MMKSI yang Didukung transcosmos Tekankan Personalisasi yang Berbasis AI dan Data Realtime
PT. Mitsubishi Motors Krama Yudha Sales Indonesia (MMKSI) bersama transcosmos Indonesia (TCID) menghadirkan customer experience/CX yang semakin personal/Dok. transcosmos
Korporasi yang memberikan pengalaman pelanggan (customer experience/CX) yang semakin personal dan relevan akan memenangkan persaingan bisnis. Di era digital, semakin memungkinkan personalisasi dapat dilakukan semakin cepat.
Selama beberapa tahun terakhir, PT. Mitsubishi Motors Krama Yudha Sales Indonesia (MMKSI) dan transcosmos Indonesia (TCID) telah berkolaborasi dalam berbagai inisiatif untuk memperkuat interaksi antara brand dan pelanggan. Salah satu wujud kolaborasi tersebut adalah pengelolaan My Mitsubishi Motors ID (MMID), aplikasi digital yang menjadi pusat aktivitas pelanggan kendaraan Mitsubishi.
“Sekitar 85% aktivitas customer experience di Mitsubishi Motors dikelola bersama TCID. Kami mengapresiasi kolaborasi ini karena kami selalu berpikir untuk terus berinovasi di MMID agar lebih dekat dengan pelanggan. TCID membantu kami memastikan seluruh customer touchpoints menjadi lebih seamless dan terintegrasi,” kata Deputy Group Head of CX Group MMKSI, Ilham Iranda Syahputra dalam keterangannya.
Ia mengatakan di era digital yang berkembang cepat, brand harus mampu menyesuaikan diri dengan perilaku pelanggan.
“Memahami keinginan dan kebiasaan mereka adalah kunci dan TCID berperan besar dalam membantu kami mencapainya,” kata Ilham.
Platform MMID telah diunduh lebih dari 550.000 user. Aplikasi ini juga mencatat lebih dari 270.000 kendaraan terdaftar.

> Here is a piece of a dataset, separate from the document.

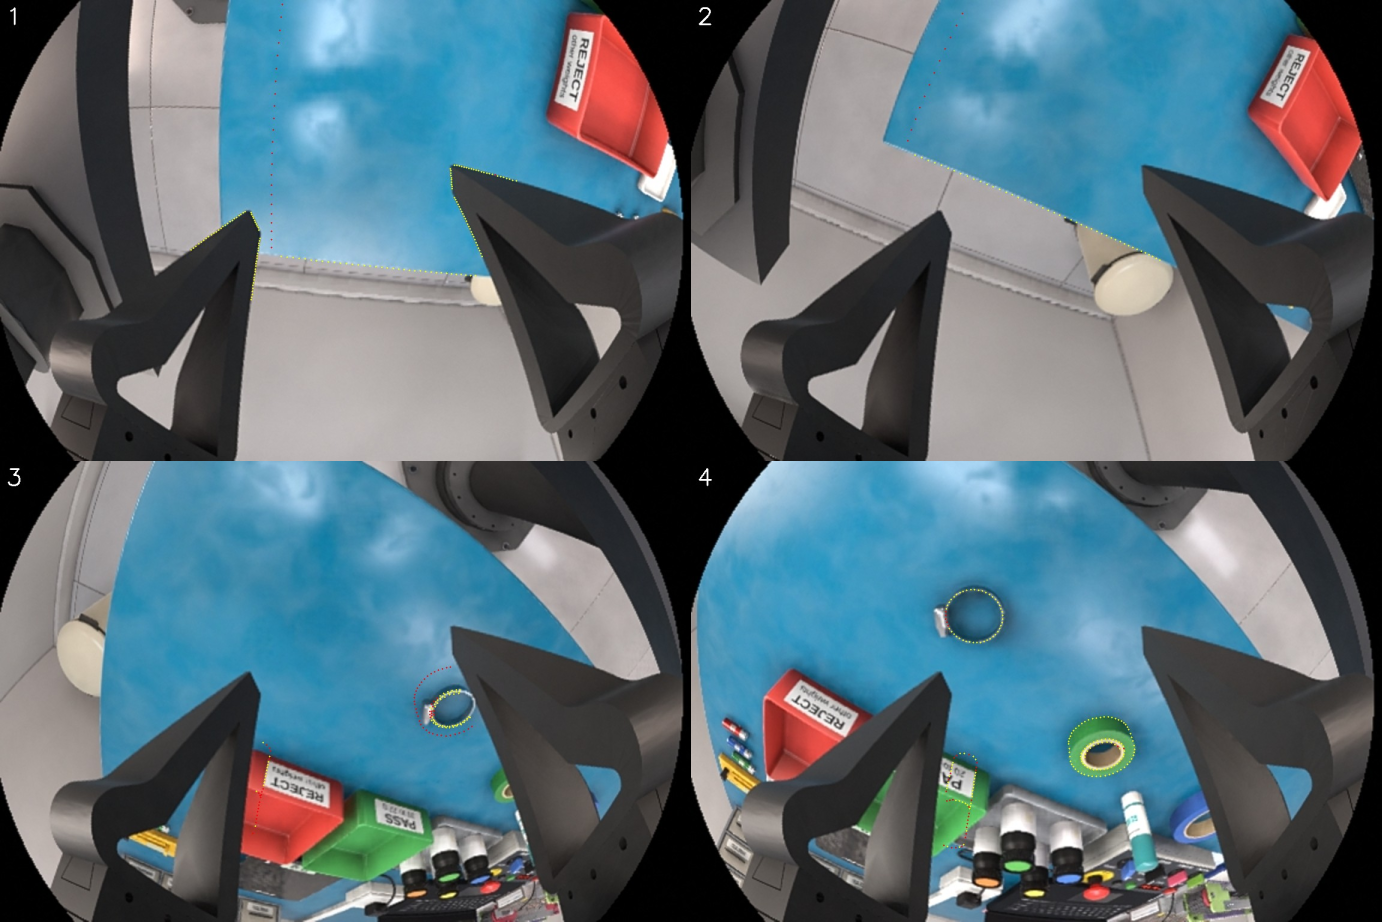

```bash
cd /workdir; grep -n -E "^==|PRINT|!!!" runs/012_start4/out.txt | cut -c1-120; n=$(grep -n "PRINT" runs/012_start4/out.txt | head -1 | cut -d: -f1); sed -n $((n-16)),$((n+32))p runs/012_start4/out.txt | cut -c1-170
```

MMKSI juga membangun komunitas digital di dalam MMID, yaitu MiMate dengan lebih dari 130.000 anggota, menciptakan ekosistem pelanggan yang semakin terhubung dan loyal.
Pendekatan berbasis data ini juga membantu MMKSI memperkuat loyalitas pelanggan dan mempercepat respon terhadap kebutuhan konsumen secara lebih proaktif.
Pendekatan personalization yang diterapkan MMKSI bersama TCID berfokus pada pemanfaatan data untuk menghadirkan komunikasi dan layanan yang lebih relevan, mulai dari interaksi di aplikasi hingga dukungan purna jual.
Seiring dengan semakin berkembangnya perilaku konsumen dan kemajuan teknologi data, personalization kini memasuki babak baru. TCID memperkenalkan konsep hyper-personalization sebagai langkah berikutnya, di mana pendekatan berbasis real-time data, kecerdasan buatan (artificial intelligence/AI), dan predictive analytics digunakan untuk memahami konteks dan kebutuhan pelanggan secara individual.
Vice President transcosmos Indonesia, Ardi Sudarto mengatakan personalization adalah langkah penting, tapi di masa depan brand perlu bergerak lebih jauh. Hyper-personalization memungkinkan interaksi yang lebih kontekstual, bukan hanya mengenali siapa pelanggan, tapi juga memahami situasi dan niat mereka di setiap momen.
“Dengan menggabungkan AI dan data real-time, brand bisa menghadirkan pengalaman yang lebih relevan, meningkatkan konversi, dan membangun kedekatan emosional yang berkelanjutan,” kata Ardi.